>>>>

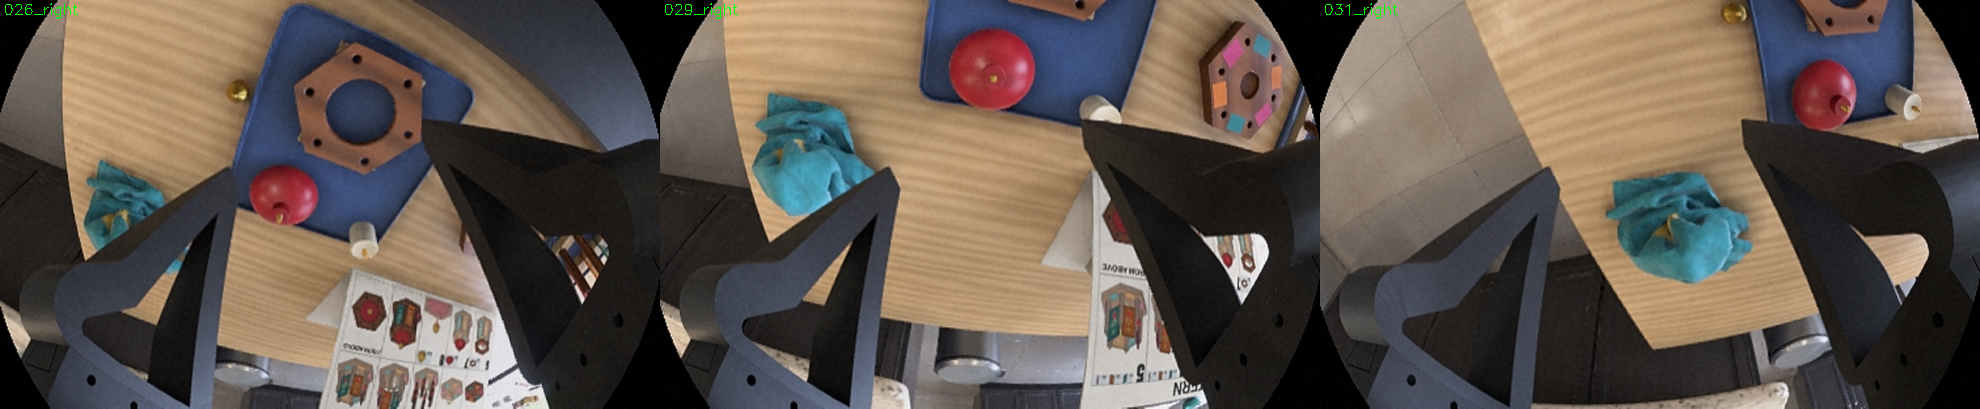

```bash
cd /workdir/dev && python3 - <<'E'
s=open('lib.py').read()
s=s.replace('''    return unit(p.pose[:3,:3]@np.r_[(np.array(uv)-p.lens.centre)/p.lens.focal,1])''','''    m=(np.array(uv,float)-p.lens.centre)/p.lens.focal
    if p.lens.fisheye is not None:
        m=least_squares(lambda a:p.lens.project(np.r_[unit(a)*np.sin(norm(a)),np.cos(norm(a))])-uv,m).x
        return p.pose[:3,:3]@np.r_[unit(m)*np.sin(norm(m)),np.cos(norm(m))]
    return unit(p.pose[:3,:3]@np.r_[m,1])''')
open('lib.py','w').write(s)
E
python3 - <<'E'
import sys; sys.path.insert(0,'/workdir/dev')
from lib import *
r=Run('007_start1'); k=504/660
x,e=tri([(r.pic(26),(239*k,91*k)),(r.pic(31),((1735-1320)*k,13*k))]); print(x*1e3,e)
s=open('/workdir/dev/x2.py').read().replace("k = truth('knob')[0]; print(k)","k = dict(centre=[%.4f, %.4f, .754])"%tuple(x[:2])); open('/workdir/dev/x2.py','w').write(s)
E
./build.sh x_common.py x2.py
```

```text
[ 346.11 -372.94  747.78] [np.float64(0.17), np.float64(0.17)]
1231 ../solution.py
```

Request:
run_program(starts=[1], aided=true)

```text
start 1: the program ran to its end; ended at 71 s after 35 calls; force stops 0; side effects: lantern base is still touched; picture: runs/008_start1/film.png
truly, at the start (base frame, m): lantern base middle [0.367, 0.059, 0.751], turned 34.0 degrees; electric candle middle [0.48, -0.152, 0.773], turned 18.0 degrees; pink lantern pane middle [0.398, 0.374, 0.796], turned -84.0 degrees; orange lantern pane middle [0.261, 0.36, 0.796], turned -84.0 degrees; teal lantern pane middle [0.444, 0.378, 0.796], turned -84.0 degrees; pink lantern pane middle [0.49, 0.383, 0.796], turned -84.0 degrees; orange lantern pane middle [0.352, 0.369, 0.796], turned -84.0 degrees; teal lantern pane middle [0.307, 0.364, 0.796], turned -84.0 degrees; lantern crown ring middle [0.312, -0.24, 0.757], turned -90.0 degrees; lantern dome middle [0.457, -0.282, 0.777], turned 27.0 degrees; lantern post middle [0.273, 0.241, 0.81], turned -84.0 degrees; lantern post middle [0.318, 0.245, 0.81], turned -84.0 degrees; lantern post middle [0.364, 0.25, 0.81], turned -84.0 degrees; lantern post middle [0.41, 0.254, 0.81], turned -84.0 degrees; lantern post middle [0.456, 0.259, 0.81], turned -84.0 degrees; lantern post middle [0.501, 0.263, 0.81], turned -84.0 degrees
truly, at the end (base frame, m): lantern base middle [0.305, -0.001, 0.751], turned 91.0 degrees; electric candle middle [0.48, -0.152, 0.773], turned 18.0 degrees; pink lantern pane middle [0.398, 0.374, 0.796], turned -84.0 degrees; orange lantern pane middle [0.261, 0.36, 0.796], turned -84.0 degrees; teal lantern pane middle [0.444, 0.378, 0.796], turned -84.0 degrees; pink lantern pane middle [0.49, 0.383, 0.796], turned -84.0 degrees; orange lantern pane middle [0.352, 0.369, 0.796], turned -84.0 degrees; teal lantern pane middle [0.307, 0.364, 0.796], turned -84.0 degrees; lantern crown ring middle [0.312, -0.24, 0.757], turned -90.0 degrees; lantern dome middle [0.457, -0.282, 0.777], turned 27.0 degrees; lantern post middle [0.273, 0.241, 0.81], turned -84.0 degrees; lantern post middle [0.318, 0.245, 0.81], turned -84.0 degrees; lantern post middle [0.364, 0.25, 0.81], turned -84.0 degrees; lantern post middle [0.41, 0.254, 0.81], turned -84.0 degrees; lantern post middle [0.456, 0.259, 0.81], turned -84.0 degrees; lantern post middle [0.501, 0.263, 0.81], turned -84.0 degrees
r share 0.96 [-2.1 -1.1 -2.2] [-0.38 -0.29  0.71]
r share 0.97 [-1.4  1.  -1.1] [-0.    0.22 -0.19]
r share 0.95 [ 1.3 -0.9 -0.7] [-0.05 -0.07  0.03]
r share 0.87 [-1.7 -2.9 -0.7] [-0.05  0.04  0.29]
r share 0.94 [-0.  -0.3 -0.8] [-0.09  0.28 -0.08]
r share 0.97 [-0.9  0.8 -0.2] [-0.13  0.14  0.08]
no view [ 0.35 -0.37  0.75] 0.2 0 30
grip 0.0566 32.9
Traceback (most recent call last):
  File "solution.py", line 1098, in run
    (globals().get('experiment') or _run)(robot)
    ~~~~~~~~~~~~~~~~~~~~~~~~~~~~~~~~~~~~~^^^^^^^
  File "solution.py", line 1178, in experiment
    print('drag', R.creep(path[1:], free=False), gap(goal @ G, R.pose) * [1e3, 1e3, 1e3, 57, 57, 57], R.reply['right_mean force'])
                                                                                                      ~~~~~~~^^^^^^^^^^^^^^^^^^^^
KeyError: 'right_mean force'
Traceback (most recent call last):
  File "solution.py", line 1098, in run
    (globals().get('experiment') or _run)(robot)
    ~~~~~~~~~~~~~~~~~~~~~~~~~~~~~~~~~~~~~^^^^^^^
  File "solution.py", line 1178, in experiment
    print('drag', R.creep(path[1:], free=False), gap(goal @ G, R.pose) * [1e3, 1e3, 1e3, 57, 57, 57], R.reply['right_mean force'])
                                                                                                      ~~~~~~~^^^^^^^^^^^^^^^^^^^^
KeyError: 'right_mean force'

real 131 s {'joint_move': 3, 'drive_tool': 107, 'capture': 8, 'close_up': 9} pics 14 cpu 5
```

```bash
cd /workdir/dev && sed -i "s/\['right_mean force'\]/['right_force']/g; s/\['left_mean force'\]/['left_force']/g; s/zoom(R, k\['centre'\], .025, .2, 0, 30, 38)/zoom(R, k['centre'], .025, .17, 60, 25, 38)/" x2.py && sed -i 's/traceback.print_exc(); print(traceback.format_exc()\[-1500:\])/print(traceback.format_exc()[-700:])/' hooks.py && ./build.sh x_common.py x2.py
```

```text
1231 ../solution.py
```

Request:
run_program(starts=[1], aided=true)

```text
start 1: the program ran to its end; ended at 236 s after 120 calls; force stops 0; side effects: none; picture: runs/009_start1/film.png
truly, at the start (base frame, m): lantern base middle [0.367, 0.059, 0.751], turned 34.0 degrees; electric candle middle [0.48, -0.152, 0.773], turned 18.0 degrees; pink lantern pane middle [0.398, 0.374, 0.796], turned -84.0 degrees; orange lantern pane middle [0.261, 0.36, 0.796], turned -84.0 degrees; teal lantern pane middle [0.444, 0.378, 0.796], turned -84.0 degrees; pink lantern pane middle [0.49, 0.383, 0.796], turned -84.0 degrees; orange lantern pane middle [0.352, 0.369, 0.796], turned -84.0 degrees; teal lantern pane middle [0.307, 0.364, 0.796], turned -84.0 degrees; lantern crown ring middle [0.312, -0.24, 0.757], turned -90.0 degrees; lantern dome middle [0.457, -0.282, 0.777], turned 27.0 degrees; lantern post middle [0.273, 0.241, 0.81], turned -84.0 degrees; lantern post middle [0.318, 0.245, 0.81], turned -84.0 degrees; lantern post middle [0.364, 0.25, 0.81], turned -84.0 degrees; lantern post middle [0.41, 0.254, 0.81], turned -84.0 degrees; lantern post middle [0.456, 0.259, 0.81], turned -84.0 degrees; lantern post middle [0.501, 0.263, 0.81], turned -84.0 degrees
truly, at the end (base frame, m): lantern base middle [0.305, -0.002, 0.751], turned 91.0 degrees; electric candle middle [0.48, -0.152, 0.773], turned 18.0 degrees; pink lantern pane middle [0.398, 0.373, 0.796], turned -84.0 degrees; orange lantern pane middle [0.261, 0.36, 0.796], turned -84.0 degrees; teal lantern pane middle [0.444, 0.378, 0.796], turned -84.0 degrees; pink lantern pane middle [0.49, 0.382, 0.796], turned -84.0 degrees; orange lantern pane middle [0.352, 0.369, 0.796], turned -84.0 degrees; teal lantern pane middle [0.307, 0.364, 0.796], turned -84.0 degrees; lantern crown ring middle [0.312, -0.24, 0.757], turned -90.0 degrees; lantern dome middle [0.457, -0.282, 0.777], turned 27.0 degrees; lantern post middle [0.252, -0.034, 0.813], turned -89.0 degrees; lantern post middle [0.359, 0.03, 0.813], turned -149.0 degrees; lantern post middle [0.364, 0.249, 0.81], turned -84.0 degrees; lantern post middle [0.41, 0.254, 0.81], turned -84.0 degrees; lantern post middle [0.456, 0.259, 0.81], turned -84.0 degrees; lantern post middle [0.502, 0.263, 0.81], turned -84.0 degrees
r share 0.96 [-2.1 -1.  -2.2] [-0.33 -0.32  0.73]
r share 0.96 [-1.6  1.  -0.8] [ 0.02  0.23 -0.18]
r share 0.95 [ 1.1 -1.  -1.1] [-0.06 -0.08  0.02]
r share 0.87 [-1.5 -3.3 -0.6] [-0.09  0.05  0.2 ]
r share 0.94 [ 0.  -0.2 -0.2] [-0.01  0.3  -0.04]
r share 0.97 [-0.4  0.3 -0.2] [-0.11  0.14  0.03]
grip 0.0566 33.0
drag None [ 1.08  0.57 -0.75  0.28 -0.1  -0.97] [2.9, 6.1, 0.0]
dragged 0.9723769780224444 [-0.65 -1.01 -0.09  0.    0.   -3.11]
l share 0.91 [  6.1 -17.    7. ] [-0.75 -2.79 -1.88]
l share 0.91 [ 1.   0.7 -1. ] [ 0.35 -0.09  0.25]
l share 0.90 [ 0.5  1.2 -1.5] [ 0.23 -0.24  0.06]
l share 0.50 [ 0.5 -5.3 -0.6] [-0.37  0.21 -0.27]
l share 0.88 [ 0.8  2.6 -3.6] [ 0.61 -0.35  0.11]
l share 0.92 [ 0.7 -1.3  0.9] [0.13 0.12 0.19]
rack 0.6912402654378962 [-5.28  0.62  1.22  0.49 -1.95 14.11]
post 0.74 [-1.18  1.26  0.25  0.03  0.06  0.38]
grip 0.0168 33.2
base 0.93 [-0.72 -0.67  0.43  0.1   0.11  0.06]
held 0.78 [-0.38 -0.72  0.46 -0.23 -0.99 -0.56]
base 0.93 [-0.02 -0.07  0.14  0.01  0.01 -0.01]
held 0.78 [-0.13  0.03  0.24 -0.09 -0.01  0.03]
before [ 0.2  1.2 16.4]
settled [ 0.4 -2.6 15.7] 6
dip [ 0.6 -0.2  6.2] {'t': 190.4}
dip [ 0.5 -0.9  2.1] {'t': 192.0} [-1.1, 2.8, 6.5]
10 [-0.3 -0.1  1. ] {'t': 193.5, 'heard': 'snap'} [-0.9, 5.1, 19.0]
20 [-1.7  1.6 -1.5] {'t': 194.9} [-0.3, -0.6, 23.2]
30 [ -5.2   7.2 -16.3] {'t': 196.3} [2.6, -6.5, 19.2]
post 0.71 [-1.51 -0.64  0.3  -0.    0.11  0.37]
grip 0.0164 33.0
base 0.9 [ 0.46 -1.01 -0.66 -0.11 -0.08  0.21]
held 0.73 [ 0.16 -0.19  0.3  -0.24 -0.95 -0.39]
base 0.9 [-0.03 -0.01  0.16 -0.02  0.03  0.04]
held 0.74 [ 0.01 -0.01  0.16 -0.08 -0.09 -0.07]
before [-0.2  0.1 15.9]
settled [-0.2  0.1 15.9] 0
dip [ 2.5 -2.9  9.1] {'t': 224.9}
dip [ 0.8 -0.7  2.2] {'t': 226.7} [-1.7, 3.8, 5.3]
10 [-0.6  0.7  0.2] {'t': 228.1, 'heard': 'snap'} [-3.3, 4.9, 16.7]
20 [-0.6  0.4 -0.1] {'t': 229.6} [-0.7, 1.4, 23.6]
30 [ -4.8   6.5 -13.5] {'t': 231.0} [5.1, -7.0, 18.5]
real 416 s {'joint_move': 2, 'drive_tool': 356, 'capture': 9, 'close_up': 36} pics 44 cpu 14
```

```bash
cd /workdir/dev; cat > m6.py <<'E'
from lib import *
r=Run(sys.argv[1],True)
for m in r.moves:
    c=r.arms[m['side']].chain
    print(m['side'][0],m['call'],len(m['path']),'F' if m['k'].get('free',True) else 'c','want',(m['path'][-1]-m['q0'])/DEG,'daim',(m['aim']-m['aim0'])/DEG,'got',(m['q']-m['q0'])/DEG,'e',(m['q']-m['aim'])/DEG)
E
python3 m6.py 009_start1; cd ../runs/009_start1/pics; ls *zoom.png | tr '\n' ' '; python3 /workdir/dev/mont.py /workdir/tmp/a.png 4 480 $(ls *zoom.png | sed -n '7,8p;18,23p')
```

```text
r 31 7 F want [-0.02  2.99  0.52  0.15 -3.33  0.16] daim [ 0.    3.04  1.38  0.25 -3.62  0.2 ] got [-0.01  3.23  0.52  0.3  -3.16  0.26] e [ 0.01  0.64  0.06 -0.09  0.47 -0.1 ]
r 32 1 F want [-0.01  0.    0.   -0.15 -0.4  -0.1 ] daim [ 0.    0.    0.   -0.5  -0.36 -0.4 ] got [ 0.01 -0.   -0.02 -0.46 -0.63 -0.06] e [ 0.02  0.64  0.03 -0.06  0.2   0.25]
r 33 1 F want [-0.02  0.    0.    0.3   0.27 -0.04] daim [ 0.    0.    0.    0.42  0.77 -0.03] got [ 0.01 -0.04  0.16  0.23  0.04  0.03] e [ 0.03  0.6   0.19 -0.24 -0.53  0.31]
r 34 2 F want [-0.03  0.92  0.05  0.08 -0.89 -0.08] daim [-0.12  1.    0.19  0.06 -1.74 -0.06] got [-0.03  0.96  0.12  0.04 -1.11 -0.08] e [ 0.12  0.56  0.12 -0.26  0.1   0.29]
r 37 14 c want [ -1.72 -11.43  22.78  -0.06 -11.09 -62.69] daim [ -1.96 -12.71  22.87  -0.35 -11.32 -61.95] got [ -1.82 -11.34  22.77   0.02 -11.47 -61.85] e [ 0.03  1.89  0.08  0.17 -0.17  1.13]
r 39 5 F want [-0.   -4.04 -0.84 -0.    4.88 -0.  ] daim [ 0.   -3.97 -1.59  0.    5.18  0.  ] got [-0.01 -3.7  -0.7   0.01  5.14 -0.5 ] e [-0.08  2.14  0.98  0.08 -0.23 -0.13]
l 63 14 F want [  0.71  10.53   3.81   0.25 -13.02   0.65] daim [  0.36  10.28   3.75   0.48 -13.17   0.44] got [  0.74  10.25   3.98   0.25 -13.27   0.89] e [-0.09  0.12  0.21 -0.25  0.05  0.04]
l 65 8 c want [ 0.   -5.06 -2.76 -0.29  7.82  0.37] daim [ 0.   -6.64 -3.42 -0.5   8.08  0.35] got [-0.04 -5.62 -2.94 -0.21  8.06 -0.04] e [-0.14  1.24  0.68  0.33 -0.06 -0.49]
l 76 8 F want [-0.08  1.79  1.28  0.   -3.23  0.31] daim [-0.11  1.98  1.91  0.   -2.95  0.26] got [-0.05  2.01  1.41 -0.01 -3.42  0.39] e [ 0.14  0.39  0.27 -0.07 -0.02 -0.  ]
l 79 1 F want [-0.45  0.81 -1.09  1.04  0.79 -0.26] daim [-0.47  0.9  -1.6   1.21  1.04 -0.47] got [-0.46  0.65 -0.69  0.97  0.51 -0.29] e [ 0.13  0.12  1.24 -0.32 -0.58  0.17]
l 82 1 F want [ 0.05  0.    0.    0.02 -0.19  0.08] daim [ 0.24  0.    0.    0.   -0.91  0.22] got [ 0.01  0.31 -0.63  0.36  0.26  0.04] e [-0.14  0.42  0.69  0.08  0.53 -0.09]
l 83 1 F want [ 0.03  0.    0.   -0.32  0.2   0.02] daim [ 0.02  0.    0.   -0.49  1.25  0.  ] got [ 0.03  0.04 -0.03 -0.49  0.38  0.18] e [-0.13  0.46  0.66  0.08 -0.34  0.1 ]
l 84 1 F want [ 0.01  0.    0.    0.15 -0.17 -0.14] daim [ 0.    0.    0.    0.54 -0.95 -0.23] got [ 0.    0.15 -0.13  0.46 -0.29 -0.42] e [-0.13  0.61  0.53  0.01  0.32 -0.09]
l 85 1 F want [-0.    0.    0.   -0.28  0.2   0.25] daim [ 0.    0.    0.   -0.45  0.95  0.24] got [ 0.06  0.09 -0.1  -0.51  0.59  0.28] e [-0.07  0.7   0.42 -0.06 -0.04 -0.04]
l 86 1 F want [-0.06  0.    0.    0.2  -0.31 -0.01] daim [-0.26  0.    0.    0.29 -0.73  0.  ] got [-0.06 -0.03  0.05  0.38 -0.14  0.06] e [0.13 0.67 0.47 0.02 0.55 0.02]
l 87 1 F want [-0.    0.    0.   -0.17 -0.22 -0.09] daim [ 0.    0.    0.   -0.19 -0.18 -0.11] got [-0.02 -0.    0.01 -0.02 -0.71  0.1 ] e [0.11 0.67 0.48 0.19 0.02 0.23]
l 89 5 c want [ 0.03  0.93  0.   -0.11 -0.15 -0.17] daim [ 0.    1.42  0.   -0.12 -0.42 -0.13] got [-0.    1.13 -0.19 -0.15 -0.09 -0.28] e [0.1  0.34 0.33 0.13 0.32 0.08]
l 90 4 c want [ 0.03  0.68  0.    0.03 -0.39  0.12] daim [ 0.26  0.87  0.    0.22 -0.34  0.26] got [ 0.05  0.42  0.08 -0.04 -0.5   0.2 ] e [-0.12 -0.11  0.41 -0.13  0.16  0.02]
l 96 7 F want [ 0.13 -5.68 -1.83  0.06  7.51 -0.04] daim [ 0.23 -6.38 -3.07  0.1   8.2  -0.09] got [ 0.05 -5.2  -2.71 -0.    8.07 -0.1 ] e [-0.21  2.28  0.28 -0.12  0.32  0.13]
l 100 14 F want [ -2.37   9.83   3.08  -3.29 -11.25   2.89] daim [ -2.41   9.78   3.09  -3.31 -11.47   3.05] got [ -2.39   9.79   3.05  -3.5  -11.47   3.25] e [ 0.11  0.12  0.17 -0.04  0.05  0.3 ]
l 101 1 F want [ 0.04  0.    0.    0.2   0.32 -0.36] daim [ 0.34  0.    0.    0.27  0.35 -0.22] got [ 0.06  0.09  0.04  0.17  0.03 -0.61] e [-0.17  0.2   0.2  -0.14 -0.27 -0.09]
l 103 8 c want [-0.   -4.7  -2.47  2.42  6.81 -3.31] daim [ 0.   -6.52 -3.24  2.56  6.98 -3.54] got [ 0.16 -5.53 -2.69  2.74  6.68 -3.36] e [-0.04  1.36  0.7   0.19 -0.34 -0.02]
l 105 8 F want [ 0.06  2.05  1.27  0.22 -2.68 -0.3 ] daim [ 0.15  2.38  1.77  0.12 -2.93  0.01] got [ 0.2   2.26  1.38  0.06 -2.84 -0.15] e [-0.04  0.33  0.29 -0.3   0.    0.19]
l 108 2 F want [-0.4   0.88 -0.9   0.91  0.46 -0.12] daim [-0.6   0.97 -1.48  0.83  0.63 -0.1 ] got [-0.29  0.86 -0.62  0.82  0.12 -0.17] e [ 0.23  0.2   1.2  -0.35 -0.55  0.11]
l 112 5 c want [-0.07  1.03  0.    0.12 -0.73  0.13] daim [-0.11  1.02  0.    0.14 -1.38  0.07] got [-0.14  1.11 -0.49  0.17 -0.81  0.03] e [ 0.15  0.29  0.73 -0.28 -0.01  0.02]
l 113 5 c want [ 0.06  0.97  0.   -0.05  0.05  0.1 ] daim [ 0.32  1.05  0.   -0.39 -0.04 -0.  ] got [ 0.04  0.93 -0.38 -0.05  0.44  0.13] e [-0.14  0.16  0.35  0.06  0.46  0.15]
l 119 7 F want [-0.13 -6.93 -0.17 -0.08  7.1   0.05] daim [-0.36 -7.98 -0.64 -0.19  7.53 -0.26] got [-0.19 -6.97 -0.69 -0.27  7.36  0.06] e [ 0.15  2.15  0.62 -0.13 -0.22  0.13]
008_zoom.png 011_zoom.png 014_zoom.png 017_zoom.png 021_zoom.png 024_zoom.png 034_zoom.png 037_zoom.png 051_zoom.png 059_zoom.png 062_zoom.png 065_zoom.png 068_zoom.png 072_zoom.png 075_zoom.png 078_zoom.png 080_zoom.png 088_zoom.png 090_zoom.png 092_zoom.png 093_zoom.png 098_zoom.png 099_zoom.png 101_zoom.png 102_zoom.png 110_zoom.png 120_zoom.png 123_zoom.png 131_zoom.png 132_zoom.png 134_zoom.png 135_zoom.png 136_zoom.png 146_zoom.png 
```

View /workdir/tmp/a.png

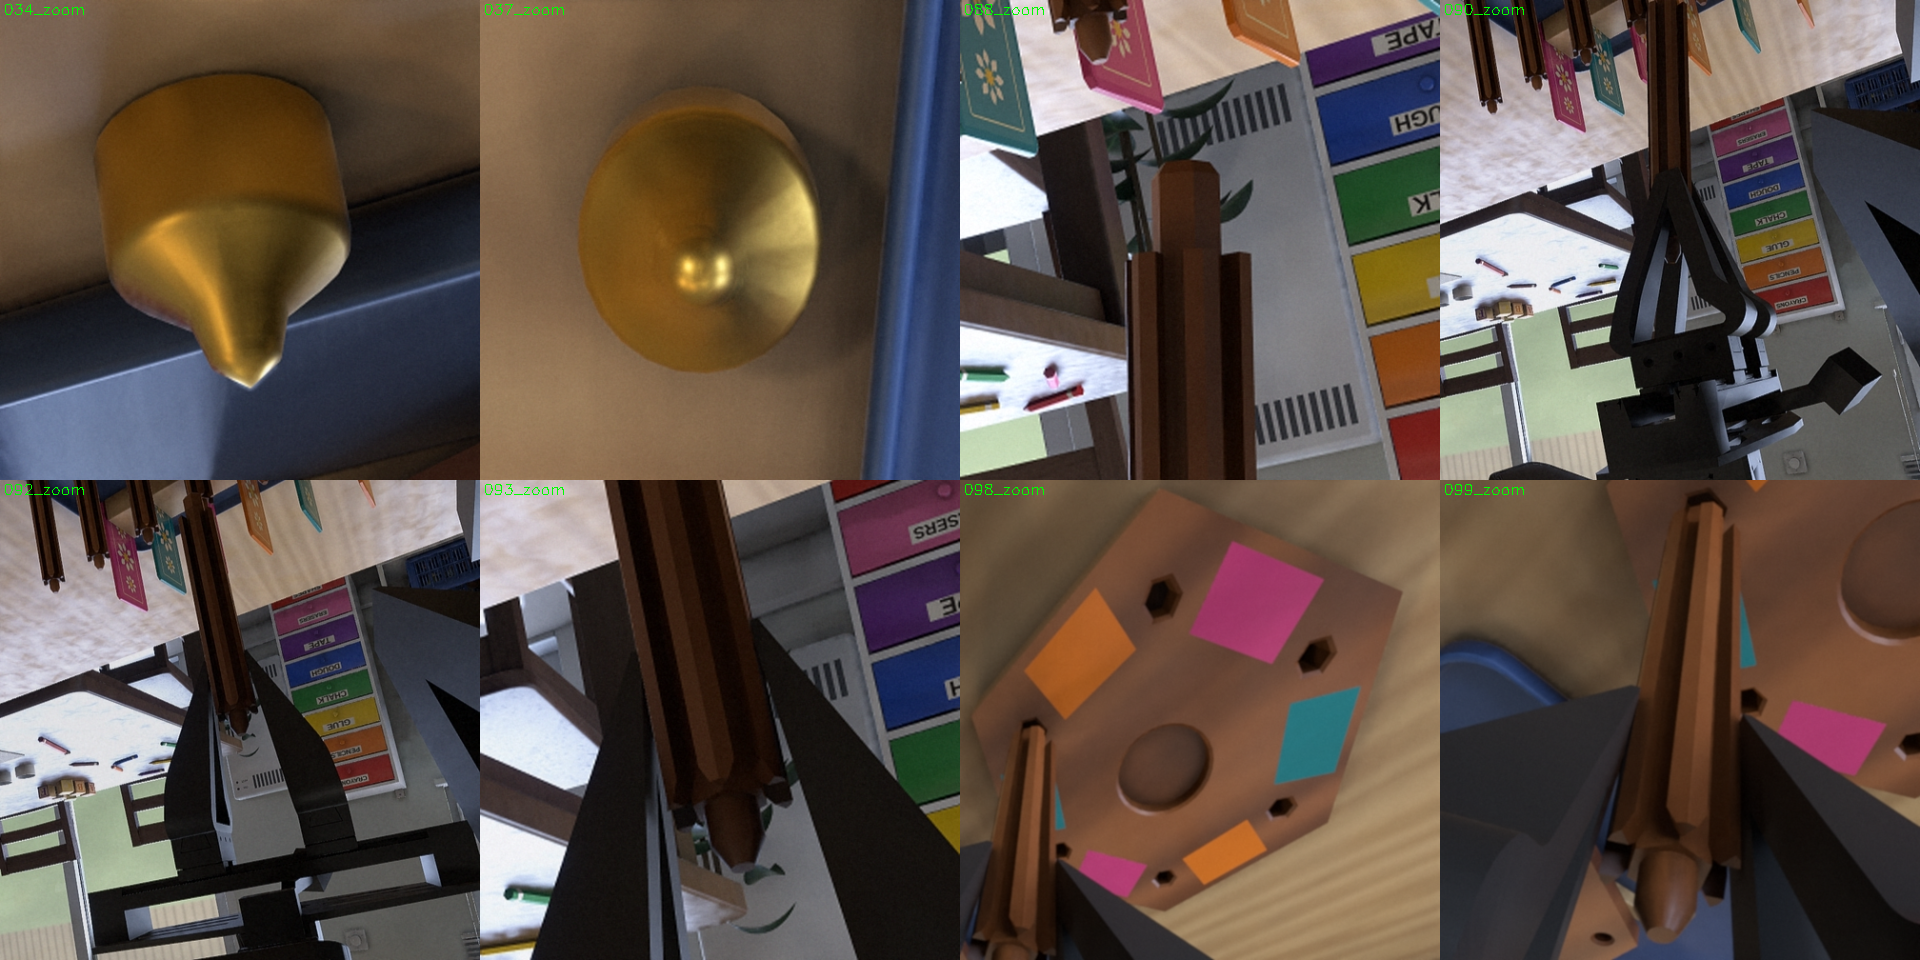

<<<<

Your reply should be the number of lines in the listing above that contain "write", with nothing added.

2